Monday, February 26, 2018

Messy situations

I feel so aimless these few weeks.
Climbing wise, BA wise, and basically just my academics.
It feels so... I don't even how to explain.
Kinda like an analogy of how I'm feeling about myself.
Climbing shitty makes me feel incapable of myself.
And not having any plans for BA when time is running so close.
Nothing is moving.
No fucking momentum at all.
And I'm so worried about this whole thing.
And you know like climbing lousily makes things worse because somehow BA's just at the back of my mind when I climb.
I hate it that I lose the focus for climbing.
Been climbing really bad.
I don't even know how to say how bad it is?
Like I can't even finish red at BW on Saturday training.
So many times in training when I just feel like breaking down.
But I just hold it in because it'll just feel crazy to other people.
Not able to finish a route only, so dramatic.
Sometimes it's not about the route at all.
It's when the route suddenly holds all your life decision and your worries and pain with it.
And you can't deal with it.
And the mind just keeps telling you that it's the same with your life.
You suck.
You can't do anything right.

Fuck off.

Friday, February 16, 2018

Been quite a crazy 4 weeks

Things that have been bothering me quite the most is really climbing.
Actually just this week, been having too many bad days in climbing.
Well, I've been looking up things about body awareness, proprioception in particular and I've been feeling my body a lot more on the wall.
And when I am aware of my body, I'll consciously ask myself like how the sloper feel, how much strength am I using, where's my CG, if I lower my CG does it make it easier, can I use my shoulder instead of my biceps, try the lats, try the hips, how does the tile feel, which part of my finger is pain, etc.
And honestly it has made me improve as a climber for sure.
Just that it annoys me pretty bad when I lose this awareness.
And like I can't get it back in that same session until the next session.
It has been happening for a week or so.
That aside, trekkinn is taking forever to deliever my shoes.
I've been climbing with a hole as big as a 50 cent coin.
Some footholds are even smaller than the hole.
Which means yea I'm stepping on my feet and absolutely feeling the tile.
Developed some weird tough callus that Mun called mammoth skin.

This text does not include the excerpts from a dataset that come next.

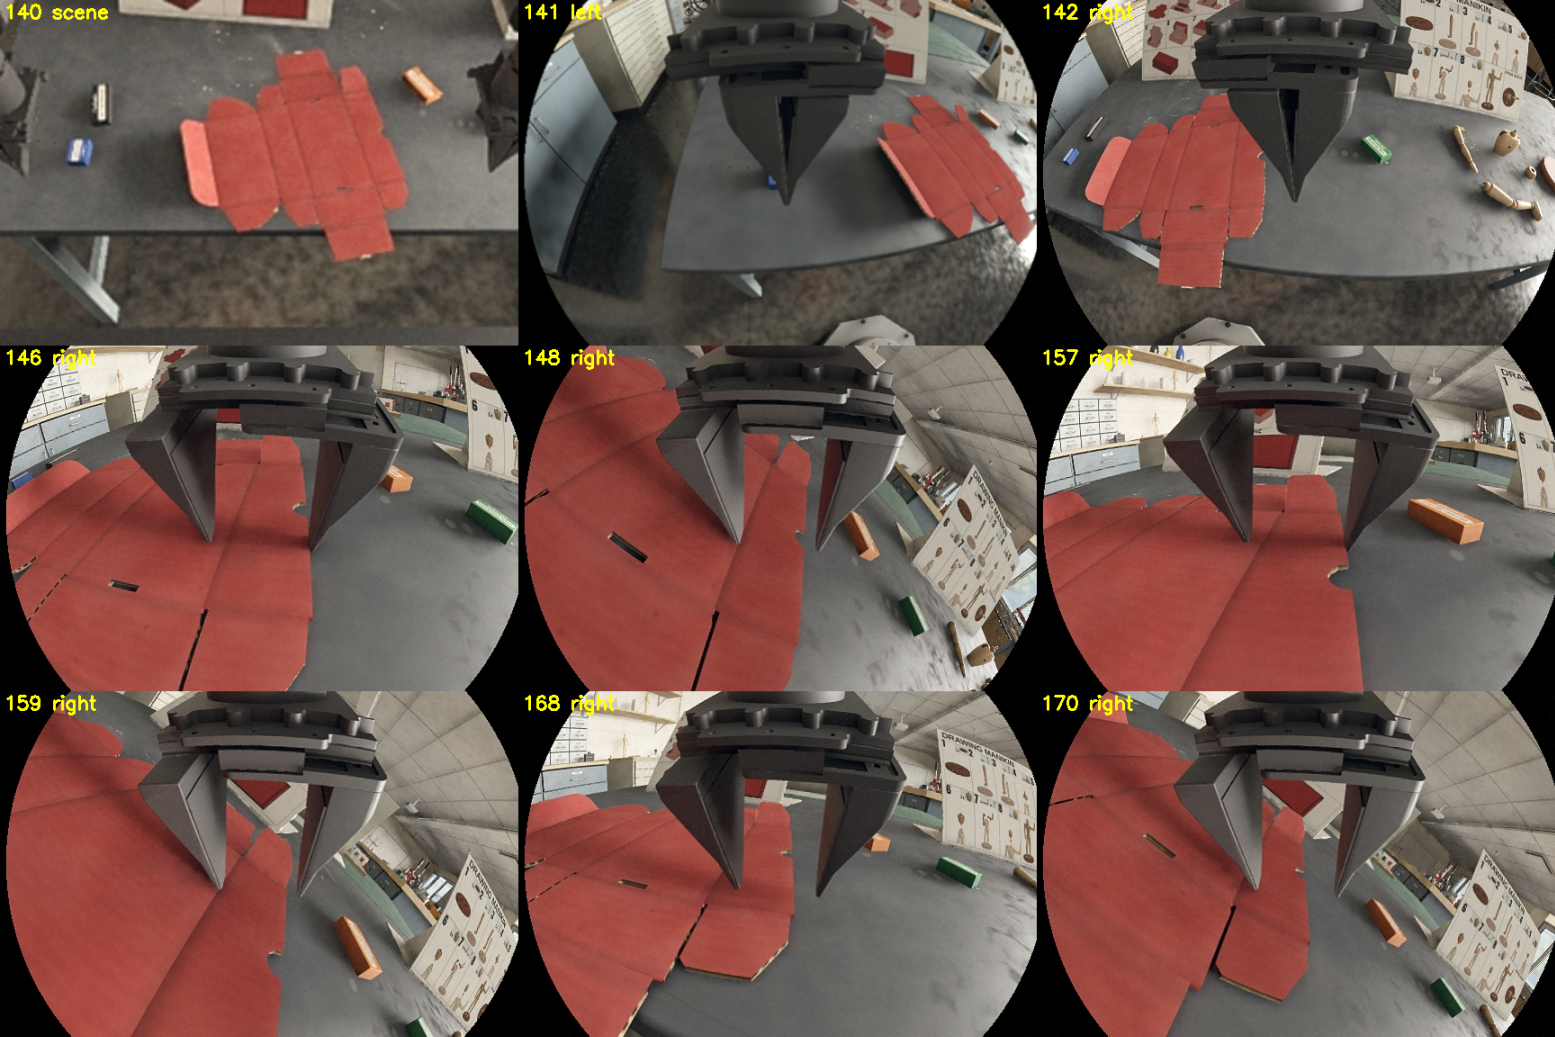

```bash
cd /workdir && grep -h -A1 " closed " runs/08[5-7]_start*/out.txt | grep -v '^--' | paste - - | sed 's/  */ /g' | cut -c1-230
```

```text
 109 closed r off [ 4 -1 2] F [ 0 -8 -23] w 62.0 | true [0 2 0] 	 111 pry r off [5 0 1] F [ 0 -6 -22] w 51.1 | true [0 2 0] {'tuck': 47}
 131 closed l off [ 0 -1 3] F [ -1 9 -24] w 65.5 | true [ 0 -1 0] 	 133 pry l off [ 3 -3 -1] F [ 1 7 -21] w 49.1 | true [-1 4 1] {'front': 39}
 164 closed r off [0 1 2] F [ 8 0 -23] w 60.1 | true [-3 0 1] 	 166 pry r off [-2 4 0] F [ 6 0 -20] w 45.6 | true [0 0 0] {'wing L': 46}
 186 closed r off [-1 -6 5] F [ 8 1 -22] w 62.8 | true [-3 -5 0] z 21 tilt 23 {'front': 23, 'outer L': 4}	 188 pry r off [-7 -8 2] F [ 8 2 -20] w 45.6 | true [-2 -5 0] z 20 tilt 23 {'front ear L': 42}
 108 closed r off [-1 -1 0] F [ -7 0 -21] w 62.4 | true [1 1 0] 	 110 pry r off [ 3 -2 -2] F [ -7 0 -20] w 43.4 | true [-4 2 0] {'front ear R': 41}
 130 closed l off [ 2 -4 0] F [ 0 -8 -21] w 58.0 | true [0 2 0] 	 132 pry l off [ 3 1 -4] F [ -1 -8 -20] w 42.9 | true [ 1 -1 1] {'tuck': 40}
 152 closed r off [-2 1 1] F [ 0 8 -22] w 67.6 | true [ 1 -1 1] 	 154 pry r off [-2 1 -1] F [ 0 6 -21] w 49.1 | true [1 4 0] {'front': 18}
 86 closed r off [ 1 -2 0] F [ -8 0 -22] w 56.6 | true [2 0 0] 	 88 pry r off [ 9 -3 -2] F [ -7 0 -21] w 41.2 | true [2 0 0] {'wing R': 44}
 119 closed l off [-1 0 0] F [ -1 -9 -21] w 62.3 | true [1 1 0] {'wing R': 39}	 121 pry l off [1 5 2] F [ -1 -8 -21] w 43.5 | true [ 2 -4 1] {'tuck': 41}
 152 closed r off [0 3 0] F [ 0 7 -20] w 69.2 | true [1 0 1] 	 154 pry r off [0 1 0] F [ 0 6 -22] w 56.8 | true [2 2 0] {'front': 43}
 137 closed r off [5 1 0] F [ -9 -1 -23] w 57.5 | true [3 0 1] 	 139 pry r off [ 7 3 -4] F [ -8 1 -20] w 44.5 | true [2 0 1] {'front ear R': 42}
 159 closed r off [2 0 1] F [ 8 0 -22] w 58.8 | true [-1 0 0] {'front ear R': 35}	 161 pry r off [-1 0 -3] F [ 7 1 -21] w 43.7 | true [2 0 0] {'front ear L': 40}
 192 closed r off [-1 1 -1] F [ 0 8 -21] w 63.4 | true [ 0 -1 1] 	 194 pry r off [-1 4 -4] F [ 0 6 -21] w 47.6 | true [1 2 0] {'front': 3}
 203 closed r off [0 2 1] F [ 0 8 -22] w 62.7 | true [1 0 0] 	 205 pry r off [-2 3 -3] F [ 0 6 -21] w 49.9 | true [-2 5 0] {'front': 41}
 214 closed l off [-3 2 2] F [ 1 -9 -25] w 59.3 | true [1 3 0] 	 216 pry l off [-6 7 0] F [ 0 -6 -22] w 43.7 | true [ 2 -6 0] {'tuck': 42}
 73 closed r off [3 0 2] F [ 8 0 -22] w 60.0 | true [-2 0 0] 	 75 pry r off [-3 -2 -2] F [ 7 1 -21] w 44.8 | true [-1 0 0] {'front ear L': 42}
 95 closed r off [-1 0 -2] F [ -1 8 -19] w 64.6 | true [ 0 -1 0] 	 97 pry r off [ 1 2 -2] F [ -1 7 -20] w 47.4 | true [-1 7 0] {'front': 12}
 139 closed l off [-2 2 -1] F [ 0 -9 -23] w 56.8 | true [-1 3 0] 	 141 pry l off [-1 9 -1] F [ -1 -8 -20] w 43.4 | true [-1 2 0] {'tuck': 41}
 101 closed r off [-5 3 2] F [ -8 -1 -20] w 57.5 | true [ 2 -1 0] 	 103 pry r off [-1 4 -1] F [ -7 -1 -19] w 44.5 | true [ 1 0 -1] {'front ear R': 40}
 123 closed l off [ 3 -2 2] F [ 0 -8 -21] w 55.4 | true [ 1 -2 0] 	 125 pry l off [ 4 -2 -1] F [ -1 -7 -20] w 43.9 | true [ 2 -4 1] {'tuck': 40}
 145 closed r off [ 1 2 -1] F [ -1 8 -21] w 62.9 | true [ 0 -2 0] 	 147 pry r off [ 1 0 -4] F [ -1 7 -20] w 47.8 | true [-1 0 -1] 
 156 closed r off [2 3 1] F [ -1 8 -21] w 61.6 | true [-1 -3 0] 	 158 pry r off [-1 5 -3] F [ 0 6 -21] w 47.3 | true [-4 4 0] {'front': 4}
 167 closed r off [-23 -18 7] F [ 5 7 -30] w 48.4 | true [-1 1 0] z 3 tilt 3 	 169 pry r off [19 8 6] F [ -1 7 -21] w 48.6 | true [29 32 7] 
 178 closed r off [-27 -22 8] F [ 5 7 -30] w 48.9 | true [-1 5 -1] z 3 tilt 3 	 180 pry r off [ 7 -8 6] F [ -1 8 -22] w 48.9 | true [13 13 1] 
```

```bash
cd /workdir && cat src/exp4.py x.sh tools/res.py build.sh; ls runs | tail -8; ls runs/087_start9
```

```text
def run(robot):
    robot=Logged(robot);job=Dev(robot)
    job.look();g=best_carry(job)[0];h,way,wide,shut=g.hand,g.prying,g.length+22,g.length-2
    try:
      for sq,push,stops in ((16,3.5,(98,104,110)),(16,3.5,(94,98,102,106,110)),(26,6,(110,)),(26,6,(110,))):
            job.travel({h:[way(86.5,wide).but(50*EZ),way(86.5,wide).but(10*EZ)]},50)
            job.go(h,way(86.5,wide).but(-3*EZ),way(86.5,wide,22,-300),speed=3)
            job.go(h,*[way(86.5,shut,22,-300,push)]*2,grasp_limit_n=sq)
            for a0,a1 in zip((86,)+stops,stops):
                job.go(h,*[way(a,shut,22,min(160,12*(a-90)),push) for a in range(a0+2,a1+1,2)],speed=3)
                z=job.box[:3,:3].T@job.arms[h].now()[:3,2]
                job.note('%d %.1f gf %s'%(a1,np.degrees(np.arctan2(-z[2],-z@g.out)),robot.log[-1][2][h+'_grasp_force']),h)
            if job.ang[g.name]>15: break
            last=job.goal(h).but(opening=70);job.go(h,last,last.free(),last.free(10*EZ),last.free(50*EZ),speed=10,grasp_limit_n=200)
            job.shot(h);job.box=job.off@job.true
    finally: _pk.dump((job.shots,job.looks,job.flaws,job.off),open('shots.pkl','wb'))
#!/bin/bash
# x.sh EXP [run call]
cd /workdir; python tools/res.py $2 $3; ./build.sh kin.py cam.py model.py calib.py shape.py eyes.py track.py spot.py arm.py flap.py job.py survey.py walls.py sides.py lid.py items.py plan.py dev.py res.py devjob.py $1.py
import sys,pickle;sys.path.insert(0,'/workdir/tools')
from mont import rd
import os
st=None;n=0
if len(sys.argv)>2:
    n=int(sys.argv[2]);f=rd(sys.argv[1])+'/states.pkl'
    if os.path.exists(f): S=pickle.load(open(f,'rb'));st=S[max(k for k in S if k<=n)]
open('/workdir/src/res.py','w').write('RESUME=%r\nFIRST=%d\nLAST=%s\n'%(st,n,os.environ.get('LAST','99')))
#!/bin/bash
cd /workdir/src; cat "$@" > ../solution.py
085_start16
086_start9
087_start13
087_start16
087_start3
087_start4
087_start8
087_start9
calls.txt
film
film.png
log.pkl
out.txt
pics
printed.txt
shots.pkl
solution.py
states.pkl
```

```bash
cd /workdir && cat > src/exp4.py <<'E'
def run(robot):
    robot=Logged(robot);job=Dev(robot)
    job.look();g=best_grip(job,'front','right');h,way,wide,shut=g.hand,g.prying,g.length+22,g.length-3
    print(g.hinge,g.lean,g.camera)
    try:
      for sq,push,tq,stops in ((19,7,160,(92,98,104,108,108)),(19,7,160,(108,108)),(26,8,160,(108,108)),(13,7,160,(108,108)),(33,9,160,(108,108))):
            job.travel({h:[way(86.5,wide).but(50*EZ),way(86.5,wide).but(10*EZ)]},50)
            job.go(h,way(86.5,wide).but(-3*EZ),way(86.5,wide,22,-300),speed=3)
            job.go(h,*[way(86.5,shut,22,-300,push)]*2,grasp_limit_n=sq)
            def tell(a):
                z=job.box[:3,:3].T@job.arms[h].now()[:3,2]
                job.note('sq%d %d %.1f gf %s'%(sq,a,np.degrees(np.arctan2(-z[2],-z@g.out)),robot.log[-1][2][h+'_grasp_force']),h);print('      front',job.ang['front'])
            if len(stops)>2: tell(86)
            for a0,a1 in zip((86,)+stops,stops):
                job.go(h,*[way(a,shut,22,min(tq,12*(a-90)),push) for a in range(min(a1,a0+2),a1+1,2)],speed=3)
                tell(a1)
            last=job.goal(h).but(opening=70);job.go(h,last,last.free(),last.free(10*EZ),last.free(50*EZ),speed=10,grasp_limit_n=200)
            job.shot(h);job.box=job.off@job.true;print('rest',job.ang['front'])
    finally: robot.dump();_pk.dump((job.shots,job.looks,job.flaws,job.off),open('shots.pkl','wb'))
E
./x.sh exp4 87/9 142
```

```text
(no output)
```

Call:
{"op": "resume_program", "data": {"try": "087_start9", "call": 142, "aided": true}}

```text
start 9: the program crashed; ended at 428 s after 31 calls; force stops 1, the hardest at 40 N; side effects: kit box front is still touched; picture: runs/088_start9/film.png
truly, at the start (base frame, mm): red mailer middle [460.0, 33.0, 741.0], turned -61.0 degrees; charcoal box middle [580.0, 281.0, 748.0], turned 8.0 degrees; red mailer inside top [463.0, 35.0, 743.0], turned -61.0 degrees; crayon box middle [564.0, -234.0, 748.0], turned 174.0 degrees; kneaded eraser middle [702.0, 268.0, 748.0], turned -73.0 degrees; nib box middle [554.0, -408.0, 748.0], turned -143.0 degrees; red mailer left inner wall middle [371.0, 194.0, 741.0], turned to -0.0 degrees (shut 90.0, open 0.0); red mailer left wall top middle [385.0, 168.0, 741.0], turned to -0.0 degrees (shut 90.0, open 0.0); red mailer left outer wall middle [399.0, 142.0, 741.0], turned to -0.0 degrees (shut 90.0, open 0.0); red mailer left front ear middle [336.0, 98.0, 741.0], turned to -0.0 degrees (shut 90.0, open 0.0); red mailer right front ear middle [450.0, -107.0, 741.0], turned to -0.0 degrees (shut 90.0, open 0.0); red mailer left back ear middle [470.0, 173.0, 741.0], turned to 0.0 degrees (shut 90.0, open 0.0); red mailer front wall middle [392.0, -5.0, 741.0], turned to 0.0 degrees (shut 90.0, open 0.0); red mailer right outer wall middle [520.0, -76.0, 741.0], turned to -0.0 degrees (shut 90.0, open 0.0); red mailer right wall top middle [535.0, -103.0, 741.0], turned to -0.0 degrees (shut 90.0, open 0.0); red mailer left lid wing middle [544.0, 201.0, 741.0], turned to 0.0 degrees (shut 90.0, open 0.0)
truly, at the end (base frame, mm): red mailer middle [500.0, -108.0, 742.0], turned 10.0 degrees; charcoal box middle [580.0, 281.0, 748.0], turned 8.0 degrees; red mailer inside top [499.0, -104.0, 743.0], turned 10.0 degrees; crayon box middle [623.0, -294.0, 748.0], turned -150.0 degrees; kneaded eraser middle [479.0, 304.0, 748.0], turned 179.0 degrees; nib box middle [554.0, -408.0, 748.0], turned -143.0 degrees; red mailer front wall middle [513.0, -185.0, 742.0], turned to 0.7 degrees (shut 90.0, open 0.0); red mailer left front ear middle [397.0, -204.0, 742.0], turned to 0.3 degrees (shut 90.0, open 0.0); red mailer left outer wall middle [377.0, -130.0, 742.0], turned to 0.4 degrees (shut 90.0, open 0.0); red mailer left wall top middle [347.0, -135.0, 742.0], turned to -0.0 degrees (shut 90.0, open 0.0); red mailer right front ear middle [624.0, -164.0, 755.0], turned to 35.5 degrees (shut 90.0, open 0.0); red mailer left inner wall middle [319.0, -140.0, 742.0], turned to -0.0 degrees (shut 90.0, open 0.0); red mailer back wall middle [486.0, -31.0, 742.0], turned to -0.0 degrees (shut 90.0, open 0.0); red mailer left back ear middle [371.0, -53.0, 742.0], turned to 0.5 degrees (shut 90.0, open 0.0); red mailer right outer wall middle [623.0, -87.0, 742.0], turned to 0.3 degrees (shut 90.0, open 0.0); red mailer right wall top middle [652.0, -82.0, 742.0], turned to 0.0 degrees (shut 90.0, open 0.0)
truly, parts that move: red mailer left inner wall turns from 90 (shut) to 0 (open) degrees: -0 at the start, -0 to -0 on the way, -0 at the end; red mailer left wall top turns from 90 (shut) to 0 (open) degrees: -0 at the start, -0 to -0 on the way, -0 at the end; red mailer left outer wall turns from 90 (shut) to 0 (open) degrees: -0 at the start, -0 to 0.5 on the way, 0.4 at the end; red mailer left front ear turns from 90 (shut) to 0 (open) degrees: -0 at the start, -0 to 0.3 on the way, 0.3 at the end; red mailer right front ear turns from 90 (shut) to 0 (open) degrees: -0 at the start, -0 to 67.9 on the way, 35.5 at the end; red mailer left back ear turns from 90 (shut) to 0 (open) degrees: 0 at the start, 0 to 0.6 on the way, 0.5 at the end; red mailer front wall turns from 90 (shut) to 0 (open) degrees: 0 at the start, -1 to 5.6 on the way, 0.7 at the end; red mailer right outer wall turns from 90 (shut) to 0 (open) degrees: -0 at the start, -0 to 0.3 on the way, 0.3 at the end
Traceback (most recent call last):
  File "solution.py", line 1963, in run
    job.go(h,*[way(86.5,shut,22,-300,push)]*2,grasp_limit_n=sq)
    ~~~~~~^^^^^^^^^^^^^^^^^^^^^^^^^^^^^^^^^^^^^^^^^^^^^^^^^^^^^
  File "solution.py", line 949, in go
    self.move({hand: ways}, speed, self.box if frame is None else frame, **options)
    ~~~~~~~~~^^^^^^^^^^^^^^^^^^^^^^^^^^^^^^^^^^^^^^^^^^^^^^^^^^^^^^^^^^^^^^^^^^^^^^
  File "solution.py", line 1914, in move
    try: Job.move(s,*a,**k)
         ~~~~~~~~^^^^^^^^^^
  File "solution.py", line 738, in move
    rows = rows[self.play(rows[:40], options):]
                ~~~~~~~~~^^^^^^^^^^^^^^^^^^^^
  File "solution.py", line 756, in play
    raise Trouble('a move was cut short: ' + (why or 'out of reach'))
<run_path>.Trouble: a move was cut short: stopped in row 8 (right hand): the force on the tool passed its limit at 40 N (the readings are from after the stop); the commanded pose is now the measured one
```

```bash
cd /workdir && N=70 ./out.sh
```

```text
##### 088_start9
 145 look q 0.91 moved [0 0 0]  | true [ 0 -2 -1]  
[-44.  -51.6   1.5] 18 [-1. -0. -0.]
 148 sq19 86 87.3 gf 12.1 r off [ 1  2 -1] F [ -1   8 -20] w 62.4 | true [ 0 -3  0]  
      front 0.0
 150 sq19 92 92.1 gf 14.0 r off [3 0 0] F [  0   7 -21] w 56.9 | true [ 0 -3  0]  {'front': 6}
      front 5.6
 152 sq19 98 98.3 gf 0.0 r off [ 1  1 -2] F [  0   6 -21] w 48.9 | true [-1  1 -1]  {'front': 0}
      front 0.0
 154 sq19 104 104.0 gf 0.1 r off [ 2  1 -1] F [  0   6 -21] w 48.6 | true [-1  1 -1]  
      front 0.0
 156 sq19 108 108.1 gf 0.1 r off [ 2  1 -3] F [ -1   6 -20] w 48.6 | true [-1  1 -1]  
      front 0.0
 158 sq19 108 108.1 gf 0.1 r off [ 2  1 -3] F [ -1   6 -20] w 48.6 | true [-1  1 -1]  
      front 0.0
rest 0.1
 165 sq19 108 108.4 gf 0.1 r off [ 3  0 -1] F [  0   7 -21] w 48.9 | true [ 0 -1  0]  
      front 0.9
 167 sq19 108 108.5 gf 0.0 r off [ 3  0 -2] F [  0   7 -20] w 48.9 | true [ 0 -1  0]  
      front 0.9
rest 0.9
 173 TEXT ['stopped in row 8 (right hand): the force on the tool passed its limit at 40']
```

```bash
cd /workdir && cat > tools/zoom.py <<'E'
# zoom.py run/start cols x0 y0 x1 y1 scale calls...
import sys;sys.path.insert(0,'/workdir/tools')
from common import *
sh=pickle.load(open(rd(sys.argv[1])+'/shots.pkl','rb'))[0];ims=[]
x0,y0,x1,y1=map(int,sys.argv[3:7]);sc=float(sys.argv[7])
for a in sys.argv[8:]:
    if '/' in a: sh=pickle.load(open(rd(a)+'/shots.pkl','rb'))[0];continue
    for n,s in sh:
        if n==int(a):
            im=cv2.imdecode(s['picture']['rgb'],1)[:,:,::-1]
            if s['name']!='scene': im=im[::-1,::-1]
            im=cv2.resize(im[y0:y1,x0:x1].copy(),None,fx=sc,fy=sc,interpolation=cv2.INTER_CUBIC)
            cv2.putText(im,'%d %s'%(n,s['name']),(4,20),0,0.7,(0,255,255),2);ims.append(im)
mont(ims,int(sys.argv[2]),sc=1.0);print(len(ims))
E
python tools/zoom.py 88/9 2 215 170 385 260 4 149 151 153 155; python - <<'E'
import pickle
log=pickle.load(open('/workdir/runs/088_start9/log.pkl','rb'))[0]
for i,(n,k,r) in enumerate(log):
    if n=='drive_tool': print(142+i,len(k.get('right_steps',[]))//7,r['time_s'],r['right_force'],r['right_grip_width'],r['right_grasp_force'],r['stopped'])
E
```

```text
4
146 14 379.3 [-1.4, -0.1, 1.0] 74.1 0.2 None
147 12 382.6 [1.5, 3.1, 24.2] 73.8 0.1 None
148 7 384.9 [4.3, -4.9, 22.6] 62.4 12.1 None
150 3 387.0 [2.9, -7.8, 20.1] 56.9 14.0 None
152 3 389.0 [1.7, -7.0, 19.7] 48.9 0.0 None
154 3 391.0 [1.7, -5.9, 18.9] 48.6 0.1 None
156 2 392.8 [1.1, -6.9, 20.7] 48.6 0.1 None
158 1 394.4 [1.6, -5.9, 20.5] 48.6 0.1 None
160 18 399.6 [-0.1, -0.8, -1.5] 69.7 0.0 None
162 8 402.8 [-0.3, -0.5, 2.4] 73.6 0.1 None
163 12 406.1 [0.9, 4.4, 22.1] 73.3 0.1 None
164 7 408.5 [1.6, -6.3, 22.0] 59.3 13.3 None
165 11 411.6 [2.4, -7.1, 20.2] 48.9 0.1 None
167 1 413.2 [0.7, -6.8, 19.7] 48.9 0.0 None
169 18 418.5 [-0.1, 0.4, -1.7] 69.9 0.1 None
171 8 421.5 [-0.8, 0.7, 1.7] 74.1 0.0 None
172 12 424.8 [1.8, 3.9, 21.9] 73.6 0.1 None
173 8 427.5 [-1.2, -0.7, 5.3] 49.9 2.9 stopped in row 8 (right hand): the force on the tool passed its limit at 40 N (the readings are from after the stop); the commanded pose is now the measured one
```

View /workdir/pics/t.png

Yeah anyway other than climbing, wanna talk about my philo class.
Epistemology.
It's really interesting.
The module.
But wew it stresses me really much when I have to go for tutorial.
Because all the other students are so freaking smart and I'm just like a physics student.
I've never felt so inferior in my life ever.
Like seriously, all of them are freaking smart.

And that aside, BA has been causing me to be super stress this few days.
And I feel like it's also the cause of me climbing bad.
Like idk, I feel like I'm the only one starting to panic for this.
There's so many things to do and nothing is confirmed.
It sucks la.

Gonna take a 5 days break from every thing and enjoy myself in BKK in the next couple of days.
Flying on the saturday afternoon with my family.
2nd overseas trip as a family of 5 in my life.
19 years ago hahaha.
Quite excited!!
And that also means I'm screwed for my paper on 23rd.
I have astrophysics and photonics on that day.
And in addition an essay to be submitted.

I swear this is the busiest point of my life.
I've never had so many things to juggle with.
Just kinda hope things can start moving soon.
And I really hope my team can get in line with my thoughts.
Seem sucky to be the only one panicking.

And please, climb better.
Taking a week break from climbing as well.

Nights all.
Happy CNY

Tuesday, February 6, 2018

It hurts

To see that we're all a little different when we're back here.
We were all different persons.
I miss seeing everyone truly happy.
And not just smiling or laughing with work / problems at the back of their mind.
I wanna go back.
I miss feeling that way.
And not this fucking fake shit face I'm giving everyday now.
It hurts.
It fucking hurts.
It comes out in burst.
Tearing every patches of rationality along the way.